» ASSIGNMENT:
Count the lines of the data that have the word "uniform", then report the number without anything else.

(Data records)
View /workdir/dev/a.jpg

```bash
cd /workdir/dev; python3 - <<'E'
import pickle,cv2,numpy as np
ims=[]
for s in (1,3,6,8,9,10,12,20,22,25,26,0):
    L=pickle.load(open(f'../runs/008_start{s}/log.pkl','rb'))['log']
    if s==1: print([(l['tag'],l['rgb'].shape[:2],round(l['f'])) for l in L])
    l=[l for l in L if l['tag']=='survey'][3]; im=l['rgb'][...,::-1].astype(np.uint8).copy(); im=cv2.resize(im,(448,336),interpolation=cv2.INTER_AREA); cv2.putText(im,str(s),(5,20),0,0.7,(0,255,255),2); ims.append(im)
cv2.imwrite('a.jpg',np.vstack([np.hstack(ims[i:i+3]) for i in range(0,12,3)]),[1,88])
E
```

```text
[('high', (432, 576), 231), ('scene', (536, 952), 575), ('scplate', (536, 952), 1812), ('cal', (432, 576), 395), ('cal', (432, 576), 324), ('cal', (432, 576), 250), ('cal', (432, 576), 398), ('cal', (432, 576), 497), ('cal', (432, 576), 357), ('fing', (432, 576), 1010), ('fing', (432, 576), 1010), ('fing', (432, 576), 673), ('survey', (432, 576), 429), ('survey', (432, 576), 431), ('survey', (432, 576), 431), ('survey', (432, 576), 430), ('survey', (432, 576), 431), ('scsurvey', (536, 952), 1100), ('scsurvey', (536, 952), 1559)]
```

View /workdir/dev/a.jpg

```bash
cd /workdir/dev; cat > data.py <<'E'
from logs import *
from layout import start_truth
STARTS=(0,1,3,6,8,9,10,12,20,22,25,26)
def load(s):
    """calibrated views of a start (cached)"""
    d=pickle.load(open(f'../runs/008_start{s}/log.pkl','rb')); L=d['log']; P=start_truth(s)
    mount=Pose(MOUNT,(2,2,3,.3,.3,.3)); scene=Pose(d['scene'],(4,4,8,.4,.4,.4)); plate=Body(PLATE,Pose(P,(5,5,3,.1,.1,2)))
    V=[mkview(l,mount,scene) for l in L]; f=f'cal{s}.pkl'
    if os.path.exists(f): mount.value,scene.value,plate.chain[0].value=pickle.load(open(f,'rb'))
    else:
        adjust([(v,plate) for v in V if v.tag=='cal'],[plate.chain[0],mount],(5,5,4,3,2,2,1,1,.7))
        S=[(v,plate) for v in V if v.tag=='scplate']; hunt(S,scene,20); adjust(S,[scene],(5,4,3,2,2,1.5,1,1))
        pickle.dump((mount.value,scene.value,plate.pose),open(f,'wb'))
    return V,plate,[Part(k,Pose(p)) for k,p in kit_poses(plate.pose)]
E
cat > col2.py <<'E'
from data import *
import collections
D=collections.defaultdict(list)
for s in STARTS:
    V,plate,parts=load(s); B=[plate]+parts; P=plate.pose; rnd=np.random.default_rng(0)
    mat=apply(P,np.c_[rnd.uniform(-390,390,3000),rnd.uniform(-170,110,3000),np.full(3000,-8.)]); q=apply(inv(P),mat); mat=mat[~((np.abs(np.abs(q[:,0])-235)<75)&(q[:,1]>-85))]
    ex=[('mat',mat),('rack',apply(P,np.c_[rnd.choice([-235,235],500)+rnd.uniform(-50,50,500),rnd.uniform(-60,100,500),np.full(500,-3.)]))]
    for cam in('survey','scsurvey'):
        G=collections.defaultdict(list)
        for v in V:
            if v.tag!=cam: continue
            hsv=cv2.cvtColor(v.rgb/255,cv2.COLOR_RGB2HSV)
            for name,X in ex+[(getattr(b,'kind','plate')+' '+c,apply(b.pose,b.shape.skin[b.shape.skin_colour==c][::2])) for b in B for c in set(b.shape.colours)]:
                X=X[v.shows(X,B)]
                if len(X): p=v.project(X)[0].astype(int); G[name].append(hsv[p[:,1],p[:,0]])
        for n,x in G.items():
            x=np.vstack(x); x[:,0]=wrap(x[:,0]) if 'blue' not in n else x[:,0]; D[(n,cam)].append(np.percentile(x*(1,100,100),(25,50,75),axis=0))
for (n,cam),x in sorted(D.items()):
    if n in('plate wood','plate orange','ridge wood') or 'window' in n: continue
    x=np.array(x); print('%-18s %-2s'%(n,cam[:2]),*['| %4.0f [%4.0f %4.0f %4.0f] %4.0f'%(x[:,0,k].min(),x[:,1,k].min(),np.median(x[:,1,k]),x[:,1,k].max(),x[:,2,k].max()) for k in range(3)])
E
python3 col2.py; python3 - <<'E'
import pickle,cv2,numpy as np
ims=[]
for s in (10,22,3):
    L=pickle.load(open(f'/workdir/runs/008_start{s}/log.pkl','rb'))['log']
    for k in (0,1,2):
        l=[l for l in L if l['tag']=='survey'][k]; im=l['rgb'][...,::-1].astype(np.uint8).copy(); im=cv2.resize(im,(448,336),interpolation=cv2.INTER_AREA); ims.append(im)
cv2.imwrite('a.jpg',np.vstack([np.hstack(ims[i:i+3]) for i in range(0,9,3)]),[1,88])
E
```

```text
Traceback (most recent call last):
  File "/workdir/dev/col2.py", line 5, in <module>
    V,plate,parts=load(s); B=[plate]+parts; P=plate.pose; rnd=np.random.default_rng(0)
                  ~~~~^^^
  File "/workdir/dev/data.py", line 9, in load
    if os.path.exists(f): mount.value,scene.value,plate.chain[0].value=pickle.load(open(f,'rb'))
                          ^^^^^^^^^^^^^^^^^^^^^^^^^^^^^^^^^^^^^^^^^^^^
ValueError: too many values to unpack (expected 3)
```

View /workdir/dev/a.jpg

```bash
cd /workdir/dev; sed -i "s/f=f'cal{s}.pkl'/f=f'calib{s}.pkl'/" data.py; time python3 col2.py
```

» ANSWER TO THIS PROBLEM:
2